As I commented in my conversation with Steve, contemporary scientific theories of the mind and consciousness are based almost entirely on 19th century physics and 20th century evolutionary biology and neurobiology. To fully understand the antiquated nature of the current demand that mental phenomena be understood according to a mechanistic model, we don't even need to look to the spookiness of quantum physics, with its nonlocality, probability waves, quantum entanglement, and other mysterious processes.
My point can be illustrated with a brief review of electromagnetism. James Clerk Maxwell presented his four equations describing electromagnetic phenomena in 1864. At that time it was well known that electric currents could be carried by a material medium such as a copper wire. As late as 1884, Lord Kelvin expressed the view of virtually all physicists that electromagnetic fields required a physical medium in space, known as the luminiferous ether, by which they could manifest their wave properties. "One thing we are sure of," he commented, "and that is the reality and substantiality of the luminiferous ether." Just three years later, the Michelson-Morley experiment provided the first strong evidence against the theory of such an ether, and this effectively undermined all mechanical explanations of electromagnetic fields in space. Such fields are not "real stuff" out there, and they can be described only in terms of mathematical abstractions. But they still interact with matter. Einstein concluded in 1938: "All assumptions concerning ether led nowhere!"
I suspect that over the coming decades we shall recognize that all assumptions that fields of consciousness must invariably be carried by a material medium likewise lead nowhere. Be that as it may, given the principle of the conservation of energy, how can anything nonphysical influence the material world? For starters, we should recall Richard Feynman's comment: "It is important to realize that in physics today we have no knowledge of what energy is." And the Heisenberg energy-time uncertainty principle demonstrates that violations of this conservation principle do occur, and they may have macroscopic effects in the material world.

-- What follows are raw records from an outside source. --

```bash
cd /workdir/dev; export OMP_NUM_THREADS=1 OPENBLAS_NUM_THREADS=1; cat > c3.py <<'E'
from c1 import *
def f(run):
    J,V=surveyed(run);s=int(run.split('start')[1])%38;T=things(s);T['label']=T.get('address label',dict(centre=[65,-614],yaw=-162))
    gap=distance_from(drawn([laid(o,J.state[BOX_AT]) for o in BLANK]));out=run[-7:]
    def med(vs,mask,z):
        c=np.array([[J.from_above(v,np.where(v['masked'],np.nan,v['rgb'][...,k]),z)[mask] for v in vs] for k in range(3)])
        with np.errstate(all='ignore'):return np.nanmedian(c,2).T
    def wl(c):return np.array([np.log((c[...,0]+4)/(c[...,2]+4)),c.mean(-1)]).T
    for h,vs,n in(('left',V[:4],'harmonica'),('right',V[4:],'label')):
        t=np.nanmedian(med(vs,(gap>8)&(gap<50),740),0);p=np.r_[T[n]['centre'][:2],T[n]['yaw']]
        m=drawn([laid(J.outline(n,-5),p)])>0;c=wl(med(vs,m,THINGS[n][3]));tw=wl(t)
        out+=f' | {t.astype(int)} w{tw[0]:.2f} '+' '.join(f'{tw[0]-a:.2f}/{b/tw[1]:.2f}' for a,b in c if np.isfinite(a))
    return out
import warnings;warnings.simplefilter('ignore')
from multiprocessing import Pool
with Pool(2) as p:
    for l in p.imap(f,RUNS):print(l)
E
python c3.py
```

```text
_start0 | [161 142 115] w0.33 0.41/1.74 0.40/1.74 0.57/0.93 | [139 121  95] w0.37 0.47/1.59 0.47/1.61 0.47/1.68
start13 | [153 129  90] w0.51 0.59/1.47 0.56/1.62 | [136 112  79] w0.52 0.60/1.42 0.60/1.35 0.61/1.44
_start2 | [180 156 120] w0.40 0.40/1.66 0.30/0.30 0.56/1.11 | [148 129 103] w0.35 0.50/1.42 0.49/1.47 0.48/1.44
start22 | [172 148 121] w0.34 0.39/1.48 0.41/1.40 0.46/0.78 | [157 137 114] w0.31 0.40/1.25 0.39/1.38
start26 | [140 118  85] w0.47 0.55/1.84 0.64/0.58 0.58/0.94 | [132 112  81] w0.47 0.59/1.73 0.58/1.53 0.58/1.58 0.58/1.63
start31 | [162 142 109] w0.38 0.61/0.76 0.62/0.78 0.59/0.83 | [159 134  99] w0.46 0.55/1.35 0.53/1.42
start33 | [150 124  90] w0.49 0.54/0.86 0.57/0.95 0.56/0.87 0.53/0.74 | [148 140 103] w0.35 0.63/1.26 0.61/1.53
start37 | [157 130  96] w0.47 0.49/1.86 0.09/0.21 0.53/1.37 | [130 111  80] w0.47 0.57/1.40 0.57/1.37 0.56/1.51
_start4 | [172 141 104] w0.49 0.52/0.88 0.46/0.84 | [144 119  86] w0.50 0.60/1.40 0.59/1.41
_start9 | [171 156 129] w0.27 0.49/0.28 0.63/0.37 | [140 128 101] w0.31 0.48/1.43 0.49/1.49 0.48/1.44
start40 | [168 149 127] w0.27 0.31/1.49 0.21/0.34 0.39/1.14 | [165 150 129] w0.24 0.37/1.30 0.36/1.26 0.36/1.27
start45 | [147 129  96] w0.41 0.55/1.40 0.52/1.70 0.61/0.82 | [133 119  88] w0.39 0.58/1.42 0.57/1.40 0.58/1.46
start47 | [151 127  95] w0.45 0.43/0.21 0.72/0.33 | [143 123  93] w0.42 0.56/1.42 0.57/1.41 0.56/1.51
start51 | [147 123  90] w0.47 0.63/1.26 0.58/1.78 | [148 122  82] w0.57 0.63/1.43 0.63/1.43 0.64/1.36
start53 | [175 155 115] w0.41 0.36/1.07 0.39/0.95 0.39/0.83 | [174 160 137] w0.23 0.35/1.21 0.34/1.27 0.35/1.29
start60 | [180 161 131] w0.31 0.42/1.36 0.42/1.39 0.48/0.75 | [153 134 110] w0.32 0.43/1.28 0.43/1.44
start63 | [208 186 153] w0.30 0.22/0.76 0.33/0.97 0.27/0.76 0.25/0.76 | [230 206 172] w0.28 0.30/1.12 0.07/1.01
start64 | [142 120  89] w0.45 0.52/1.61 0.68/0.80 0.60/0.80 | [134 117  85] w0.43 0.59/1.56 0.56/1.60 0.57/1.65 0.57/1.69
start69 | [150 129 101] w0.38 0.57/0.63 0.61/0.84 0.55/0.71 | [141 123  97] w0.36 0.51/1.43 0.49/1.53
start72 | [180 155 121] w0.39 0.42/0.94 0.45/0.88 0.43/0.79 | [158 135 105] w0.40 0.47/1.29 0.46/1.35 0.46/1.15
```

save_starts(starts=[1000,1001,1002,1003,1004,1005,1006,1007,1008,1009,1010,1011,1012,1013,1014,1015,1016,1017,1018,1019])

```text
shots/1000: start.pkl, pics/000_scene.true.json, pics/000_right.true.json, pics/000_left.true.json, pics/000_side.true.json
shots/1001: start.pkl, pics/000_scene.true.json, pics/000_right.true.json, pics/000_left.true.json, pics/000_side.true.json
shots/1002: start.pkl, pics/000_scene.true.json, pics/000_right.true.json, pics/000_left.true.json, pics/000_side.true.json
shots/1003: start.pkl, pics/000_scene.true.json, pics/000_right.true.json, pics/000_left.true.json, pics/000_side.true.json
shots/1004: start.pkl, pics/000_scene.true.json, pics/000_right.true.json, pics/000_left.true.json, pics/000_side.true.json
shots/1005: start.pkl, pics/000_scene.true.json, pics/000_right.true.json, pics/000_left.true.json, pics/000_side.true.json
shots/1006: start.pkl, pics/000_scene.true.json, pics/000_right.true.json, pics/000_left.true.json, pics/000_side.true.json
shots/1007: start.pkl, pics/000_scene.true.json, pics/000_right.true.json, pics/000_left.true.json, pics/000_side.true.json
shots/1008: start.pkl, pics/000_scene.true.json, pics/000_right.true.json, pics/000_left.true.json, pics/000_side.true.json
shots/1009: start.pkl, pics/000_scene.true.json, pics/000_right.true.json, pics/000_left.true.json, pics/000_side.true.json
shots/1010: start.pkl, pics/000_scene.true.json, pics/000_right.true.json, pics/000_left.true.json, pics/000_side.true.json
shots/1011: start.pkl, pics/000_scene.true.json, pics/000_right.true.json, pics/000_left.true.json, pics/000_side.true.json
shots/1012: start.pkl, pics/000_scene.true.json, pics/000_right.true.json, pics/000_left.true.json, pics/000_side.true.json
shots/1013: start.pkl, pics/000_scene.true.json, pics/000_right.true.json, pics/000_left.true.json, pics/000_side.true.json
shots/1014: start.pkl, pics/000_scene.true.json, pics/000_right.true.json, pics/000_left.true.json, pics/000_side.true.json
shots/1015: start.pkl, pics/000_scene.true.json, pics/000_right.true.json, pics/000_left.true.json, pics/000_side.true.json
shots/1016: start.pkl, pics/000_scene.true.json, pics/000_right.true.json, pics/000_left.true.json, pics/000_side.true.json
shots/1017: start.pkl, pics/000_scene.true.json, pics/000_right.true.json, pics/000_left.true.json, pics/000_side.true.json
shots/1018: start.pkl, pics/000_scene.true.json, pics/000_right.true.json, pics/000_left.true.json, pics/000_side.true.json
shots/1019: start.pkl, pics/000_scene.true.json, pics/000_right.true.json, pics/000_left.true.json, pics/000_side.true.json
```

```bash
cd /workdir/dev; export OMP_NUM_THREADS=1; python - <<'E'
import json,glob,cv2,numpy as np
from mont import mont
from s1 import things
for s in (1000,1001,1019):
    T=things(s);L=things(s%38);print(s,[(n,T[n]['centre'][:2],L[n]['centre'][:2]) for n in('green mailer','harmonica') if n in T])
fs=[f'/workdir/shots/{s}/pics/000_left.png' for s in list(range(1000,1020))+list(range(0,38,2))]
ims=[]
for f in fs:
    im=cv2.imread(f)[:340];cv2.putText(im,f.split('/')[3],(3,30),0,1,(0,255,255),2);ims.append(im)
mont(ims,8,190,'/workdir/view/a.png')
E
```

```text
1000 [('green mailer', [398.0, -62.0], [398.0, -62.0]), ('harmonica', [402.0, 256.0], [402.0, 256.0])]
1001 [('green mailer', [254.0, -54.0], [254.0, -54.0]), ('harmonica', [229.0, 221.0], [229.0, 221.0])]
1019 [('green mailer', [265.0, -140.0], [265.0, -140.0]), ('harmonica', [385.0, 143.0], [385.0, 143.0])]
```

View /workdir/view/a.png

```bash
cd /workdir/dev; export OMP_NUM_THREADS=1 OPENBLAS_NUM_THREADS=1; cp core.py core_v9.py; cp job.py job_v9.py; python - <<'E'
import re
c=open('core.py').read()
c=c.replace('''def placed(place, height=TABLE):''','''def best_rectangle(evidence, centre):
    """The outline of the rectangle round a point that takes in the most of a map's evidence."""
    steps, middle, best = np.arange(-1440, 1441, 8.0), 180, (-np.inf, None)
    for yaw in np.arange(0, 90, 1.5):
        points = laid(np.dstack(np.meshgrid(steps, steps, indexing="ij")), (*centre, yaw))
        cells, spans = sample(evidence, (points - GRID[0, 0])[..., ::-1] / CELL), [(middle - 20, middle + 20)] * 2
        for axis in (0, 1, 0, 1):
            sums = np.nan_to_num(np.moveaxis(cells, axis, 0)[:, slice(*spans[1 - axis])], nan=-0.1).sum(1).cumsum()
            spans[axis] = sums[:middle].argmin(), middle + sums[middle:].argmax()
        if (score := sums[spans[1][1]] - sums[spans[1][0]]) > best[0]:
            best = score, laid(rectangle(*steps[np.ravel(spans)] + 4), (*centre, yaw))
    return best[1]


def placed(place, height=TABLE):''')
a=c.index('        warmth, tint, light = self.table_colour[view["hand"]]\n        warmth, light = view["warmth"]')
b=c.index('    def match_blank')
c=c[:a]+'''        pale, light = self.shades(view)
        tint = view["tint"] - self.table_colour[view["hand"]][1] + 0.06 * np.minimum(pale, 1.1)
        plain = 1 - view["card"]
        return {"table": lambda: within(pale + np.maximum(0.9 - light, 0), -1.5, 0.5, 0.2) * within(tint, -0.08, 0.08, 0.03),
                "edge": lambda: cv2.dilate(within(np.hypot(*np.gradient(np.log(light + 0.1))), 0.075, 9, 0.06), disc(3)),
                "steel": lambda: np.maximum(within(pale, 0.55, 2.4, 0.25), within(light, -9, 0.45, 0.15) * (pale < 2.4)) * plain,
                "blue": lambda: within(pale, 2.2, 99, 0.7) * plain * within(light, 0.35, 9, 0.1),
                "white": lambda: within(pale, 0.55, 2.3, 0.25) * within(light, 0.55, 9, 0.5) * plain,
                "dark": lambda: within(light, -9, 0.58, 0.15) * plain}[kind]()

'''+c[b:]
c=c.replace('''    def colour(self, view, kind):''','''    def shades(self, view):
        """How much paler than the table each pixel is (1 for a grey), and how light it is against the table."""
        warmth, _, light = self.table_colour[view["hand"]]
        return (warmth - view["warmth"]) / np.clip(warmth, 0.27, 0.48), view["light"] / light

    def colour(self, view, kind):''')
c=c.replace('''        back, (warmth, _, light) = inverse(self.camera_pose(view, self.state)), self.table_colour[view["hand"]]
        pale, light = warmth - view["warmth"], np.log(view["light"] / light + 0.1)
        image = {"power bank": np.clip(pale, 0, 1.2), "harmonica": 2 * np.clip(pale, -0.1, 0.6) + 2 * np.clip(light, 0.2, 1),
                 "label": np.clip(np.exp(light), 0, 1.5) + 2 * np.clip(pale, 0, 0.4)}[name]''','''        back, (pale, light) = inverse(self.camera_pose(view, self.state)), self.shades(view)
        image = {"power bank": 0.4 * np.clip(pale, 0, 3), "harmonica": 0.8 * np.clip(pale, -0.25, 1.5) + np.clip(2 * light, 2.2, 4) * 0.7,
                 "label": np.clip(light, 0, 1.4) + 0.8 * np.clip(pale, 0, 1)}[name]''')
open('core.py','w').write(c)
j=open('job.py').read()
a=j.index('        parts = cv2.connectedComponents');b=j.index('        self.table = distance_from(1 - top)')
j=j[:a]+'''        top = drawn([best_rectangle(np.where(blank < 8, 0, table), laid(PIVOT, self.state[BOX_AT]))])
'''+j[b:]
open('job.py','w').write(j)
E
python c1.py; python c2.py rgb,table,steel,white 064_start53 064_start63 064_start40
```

As I make clear in my book "Contemplative Science," I make no pretense of speaking for all schools of Buddhism. In fact, I don't know anyone who does, so I assumed that no one would think I am trying to do so. Traditional Theravada Buddhist and Tibetan Buddhists do generally believe in reincarnation, while some Chan and Zen Buddhists do and others don't. The earliest records of the Buddha's teachings make it perfectly clear that he claimed to have achieved "direct knowledge" of his own and others' past lives; and many later contemplatives have allegedly replicated his findings. This is one of the hallmarks of the contemplative science that is found in Buddhism.
Whatever our beliefs may be, questions pertaining to the nature of consciousness and its possible continuity beyond this life are not merely intellectual or metaphysical. They have an enormous bearing on our understanding of human existence and the parameters of Nature as a whole. I am not encouraging anyone to accept Buddhist hypotheses simply out of faith, nor did the Buddha himself encourage such blind belief. But I am convinced that collaborative research among psychologists, cognitive neuroscientists, and contemplatives from multiple traditions may yield a much richer, more comprehensive understanding of consciousness than any one of those disciplines by itself.